My mentor, bestselling author Orrin Woodward, has taught me if someone is about to make a tiny mistake, to consider letting them know gently. Please don’t come across as a know-it-all. You may want to say, “I could be wrong, but have you considered this? Perhaps there is another way of looking at this problem.” Or, “This is only my opinion, and I certainly am not an expert, but what about this option?” Using language like that leaves a back door for their ego to remain intact. Throw a little uncertainty into your language in order to gently introduce a suggestion. You may also try getting their permission to offer a suggestion. Perhaps something like, “Bob, if I noticed something I felt could really help you, do I have your permission to offer a little tip?” By getting their permission first, they are probably more open to hearing what you have to say. I learned from my mentor it matters less to the other person whether you are right; it matters if their ego and feelings are intact.
Finally, stop yourself and ask, “Who am I to criticize this other man?” Consider all the mistakes you have made throughout your life. It can be pretty easy to feel self-righteous when considering our strengths to another, but what about our flaws compared to their flaws? In John 8:9 Jesus said, “Let him who is without sin among you be the first to throw a stone at her.” I know all of my flaws. Who am I to judge another man? At this point, you may be wondering, “He, wait a minute… is Tim judging me or trying to tear me down?” or “Is Tim trying to teach me people skills?” Actually, I’m trying to show you we all make these common mistakes and we all have value that we and others may not yet see.
Now, naysayers will point out avoiding correcting people doesn’t count for landing airplanes, brain surgery or running a nuclear power plant. Of course there are times when you point out a mistake! If your spouse is driving the car and about to run a red light or crash into someone, don’t AVOID pointing it out in order to dogmatically follow this principle. Use discretion. However, the three extreme examples I just gave are situations where a person is in mortal danger. 99.9% of the time we AREN’T in mortal danger, so the exception won’t apply most of the time! You still need to avoid criticism most of the time!

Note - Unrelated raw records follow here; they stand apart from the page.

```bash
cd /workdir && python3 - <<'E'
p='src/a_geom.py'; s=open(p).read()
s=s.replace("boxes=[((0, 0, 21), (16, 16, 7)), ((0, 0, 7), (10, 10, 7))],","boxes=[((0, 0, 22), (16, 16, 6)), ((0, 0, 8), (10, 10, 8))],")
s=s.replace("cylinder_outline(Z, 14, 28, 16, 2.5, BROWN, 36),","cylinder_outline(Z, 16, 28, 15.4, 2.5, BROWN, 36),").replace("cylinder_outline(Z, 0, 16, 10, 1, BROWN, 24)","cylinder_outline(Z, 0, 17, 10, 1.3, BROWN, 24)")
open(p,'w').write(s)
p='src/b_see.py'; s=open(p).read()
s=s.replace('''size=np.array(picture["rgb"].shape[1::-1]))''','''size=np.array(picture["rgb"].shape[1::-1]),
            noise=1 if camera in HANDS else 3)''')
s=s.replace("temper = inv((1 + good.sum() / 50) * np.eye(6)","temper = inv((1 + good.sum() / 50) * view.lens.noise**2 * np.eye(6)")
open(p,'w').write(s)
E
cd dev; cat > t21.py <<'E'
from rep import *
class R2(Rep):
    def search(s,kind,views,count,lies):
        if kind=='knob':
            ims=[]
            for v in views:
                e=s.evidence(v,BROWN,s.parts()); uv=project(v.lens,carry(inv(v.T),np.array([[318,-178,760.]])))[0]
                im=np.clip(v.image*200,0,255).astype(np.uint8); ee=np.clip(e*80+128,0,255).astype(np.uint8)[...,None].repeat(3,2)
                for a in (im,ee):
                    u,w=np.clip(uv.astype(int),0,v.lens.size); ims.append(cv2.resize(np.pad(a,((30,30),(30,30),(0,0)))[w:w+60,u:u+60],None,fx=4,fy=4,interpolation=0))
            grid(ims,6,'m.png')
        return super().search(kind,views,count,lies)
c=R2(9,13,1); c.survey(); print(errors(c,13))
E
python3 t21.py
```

Fortunately, the LIFE business shares information to help even a blunt choleric like myself to soften his edges, develop some empathy, and share mentorship and advice from a place of serving rather than correcting. To quote from one of our recent books in the LIFEsubscription series, Bringing Out the Best in People, author Alan Loy McGinnis said, “Good managers and good teachers, on the other hand, do not waste much time doing postmortems on the failures of their people. Instead they look for strengths that others have overlooked and ways to encourage the gifts in their group.” If you want to become a better leader, I’d encourage you to bite your tongue when you feel you are about to criticize, and instead, point out what someone has done correctly.